SYAKHRUDDIN,COM – Jika bertanya perusahaan terkaya di dunia, maka jawabannya adalah Vereenigde Oostindische Compagnie (VOC). Ini adalah perusahaan multinasional pertama di dunia, yang dibentuk oleh Belanda.
Perusahaan ini memiliki tujuan untuk melakukan monopoli rempah dan jalur perdagangan di Asia khususnya Indonesia. Dengan kekuatan dan sumber keuangan yang besar, VOC adalah perusahaan raksasa internasional pertama di dunia.
Dilansir dilaman Intisari online, Menurut Britanica, kehadiran mereka memicu perubahan besar dalam jangka panjang. Berbentuk organisasi tunggal, diperdagangkan di daerah yang luas, memiliki kekuatan militer yang unggul, serta memiliki birokrasi dan pegawai membuatnya menjadi perusahaan terkuat pada masa itu.
Singkatnya, VOC mampu memaksakan kehendaknya kepada pengusasa lain, dan memaksa mereka menerima syarat perdagangan.

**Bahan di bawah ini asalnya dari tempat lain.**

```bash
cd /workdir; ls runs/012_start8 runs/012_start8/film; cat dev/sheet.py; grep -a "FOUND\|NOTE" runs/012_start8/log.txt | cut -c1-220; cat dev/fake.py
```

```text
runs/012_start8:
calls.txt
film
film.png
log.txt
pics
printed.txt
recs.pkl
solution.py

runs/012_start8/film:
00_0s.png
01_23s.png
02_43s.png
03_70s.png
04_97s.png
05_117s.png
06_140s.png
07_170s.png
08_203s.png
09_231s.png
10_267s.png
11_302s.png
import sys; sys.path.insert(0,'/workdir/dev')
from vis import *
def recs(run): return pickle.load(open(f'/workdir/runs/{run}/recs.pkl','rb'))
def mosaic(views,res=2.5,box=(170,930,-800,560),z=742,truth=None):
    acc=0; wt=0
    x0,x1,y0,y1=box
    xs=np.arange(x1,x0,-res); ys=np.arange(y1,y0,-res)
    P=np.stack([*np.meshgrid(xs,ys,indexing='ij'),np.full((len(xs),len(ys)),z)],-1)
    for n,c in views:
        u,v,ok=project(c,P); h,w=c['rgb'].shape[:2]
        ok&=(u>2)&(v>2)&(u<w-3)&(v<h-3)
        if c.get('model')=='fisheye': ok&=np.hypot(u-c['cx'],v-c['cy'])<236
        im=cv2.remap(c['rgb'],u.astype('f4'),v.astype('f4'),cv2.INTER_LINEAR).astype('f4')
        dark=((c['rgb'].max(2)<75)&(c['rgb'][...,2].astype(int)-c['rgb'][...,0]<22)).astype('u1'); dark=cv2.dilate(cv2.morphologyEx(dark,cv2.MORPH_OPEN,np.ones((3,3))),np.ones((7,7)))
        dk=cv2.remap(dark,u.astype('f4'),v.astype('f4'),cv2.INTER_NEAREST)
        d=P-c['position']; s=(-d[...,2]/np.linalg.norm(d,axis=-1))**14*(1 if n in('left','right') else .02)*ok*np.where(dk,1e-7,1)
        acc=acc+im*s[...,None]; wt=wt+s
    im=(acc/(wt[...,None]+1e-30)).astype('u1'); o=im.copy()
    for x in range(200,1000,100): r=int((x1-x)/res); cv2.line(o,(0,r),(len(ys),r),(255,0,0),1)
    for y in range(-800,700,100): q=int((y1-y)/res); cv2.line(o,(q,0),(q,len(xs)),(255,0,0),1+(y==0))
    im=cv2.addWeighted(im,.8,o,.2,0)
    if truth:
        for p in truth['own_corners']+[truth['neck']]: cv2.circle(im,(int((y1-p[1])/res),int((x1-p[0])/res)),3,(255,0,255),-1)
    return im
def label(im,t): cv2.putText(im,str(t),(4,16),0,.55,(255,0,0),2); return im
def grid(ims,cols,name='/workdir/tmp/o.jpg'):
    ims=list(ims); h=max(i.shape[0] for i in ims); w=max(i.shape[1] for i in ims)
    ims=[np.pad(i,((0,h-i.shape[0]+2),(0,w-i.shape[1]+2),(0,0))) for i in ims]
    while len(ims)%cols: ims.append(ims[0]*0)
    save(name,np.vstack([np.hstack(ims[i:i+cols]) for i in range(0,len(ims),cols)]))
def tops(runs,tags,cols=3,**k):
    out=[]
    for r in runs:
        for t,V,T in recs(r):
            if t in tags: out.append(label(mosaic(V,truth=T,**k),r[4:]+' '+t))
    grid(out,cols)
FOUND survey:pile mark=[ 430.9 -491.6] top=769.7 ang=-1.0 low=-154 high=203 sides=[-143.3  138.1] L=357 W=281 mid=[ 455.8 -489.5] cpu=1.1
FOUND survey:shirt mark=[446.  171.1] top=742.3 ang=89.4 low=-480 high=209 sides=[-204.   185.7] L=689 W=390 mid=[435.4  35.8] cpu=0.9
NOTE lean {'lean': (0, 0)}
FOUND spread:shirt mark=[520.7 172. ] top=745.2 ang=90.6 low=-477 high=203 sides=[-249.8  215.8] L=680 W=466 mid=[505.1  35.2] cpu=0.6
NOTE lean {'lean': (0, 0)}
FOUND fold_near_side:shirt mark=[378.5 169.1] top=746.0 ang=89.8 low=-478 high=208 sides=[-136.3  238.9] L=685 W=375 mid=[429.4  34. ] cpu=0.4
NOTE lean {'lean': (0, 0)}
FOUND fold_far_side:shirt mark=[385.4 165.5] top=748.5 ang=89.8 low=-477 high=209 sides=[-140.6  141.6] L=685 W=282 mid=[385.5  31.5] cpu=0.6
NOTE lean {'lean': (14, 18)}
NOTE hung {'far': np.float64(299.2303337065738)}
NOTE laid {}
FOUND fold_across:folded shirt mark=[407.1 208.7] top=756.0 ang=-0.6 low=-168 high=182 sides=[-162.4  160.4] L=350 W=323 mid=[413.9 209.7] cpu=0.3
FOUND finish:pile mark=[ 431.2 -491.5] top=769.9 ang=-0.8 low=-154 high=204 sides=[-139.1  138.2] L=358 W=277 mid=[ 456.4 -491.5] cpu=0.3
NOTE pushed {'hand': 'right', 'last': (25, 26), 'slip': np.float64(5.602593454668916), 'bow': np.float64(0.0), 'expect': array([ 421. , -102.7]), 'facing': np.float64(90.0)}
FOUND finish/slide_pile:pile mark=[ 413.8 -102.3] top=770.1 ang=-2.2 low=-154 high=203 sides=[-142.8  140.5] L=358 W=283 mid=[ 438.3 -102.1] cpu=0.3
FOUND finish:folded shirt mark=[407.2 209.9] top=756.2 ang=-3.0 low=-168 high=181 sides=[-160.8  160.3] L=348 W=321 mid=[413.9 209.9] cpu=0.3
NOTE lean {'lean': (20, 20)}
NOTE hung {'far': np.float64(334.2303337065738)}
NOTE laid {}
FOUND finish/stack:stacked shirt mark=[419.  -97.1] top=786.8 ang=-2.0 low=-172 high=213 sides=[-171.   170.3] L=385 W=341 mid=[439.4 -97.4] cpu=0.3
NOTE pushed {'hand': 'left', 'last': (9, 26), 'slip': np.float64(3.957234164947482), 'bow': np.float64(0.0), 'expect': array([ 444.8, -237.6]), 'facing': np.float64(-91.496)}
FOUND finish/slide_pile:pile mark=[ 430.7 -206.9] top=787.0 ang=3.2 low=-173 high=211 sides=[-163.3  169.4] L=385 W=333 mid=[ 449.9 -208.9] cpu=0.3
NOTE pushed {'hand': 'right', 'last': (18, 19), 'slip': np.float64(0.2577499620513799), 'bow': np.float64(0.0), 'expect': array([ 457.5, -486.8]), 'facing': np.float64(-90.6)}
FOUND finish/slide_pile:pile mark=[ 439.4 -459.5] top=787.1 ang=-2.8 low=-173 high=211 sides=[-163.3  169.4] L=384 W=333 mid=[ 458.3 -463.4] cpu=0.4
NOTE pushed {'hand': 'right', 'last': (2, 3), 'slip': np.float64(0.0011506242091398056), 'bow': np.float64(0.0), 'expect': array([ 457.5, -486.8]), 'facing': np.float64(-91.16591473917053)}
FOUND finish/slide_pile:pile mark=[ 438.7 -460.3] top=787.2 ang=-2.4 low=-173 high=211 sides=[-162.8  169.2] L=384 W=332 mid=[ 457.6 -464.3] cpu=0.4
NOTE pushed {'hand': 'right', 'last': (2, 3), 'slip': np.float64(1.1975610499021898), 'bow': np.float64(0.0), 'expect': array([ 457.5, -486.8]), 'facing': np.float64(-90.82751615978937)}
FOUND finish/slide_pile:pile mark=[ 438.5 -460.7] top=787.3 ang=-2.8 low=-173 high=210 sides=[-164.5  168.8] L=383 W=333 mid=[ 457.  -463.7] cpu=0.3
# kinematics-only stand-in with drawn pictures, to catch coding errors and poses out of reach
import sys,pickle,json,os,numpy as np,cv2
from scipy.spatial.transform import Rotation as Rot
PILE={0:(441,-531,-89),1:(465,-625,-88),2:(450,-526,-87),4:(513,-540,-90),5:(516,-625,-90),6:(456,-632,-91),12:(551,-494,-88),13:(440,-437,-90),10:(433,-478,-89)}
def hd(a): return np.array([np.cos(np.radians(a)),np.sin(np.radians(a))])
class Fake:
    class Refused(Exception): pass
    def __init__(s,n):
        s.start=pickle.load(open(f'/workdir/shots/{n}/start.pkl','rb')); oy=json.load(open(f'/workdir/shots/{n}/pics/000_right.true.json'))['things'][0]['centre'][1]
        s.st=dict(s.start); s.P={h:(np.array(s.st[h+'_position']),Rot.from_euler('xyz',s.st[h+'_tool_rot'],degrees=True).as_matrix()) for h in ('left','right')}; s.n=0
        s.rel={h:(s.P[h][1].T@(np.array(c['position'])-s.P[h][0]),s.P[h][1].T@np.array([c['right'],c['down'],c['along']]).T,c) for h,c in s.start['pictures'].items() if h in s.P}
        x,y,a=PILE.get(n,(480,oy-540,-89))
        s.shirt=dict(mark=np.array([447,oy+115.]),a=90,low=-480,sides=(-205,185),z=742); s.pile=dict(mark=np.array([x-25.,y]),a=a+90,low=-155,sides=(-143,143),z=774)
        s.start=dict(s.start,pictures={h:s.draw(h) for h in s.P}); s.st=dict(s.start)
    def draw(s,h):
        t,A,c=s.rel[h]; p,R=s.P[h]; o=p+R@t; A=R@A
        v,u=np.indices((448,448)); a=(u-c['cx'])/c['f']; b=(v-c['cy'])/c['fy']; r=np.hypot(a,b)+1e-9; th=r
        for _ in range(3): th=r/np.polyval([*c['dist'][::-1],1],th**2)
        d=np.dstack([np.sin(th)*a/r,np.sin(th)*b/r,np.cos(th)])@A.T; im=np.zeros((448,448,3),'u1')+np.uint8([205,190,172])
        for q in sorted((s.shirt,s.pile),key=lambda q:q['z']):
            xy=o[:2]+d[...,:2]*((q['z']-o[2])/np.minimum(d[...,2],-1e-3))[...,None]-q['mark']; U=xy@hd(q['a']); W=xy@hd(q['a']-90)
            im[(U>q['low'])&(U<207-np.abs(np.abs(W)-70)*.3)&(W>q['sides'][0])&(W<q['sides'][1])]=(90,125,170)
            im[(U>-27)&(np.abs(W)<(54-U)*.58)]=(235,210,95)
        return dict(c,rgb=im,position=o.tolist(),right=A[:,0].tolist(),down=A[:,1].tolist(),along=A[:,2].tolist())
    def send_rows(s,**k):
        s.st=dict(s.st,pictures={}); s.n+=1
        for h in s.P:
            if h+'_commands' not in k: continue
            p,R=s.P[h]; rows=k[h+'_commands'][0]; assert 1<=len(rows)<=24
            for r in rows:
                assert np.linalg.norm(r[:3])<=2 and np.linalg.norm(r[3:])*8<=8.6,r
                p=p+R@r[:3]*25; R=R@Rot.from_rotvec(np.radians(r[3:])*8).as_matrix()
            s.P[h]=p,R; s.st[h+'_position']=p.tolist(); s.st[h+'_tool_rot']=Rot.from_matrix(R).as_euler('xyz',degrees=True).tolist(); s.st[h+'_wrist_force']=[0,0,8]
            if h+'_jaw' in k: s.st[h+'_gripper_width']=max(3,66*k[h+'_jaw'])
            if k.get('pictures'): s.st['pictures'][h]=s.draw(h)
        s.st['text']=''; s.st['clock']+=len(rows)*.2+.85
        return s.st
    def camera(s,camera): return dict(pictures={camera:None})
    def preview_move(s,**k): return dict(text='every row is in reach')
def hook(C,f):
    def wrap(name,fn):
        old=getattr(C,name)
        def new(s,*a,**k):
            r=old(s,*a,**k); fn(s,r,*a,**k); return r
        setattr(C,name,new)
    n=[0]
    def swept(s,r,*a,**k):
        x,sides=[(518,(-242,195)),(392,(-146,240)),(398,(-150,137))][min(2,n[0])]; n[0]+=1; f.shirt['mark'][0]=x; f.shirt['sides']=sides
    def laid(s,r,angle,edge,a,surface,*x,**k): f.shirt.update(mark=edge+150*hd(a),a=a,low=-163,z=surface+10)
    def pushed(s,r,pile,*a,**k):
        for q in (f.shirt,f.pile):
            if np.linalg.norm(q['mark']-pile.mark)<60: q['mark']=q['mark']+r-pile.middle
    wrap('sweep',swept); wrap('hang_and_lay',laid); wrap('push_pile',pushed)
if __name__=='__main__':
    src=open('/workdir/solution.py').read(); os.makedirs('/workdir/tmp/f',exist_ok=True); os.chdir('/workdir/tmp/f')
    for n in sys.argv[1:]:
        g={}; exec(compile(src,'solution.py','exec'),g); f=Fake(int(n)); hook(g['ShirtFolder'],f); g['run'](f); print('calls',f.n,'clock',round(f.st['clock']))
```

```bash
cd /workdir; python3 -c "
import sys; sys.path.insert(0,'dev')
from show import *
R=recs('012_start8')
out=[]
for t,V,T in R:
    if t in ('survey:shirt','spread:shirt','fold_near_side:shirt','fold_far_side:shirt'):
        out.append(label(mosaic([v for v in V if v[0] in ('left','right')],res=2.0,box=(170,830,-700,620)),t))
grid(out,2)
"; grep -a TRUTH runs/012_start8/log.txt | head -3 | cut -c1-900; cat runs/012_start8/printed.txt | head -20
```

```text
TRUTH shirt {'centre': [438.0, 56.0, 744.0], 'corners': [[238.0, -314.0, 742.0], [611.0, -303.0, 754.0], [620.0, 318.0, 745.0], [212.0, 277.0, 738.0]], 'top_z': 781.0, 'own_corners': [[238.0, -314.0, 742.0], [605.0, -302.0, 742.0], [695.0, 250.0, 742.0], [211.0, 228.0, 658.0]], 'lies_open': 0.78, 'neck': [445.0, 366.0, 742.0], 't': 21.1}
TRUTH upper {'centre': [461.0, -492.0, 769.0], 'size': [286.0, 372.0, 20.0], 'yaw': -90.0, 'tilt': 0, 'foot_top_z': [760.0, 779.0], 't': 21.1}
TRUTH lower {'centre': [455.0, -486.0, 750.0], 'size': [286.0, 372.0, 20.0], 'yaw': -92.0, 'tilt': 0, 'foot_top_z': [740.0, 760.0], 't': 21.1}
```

Perusahaan ini meletakkan dasar dari kerajaan komersil Belanda dan menjadi kekuatan tertinggi nusantara.
Selama abad ke-17 VOC melangkah jauh ke arah pembentukan kendali komersial di pulau-pulau Indonesia. Mereka merebut Malaka dari Portugis (1641), mengurung Inggris setelah periode persaingan sengit ke sebuah pabrik di Bencoolen (sekarang Bengkulu). Lalu mendirikan jaringan pabrik di pulau-pulau timur.
Meskipun ingin membatasi aktivitasnya pada perdagangan, perusahaan ini juga masuk ke dalam politik lokal di Jawa dan di tempat lain. VOC ikut campur uruan kerajaan, menjadi penengah dalam sengketa kerajaan dan dalam konflik antara persaingan penguasa.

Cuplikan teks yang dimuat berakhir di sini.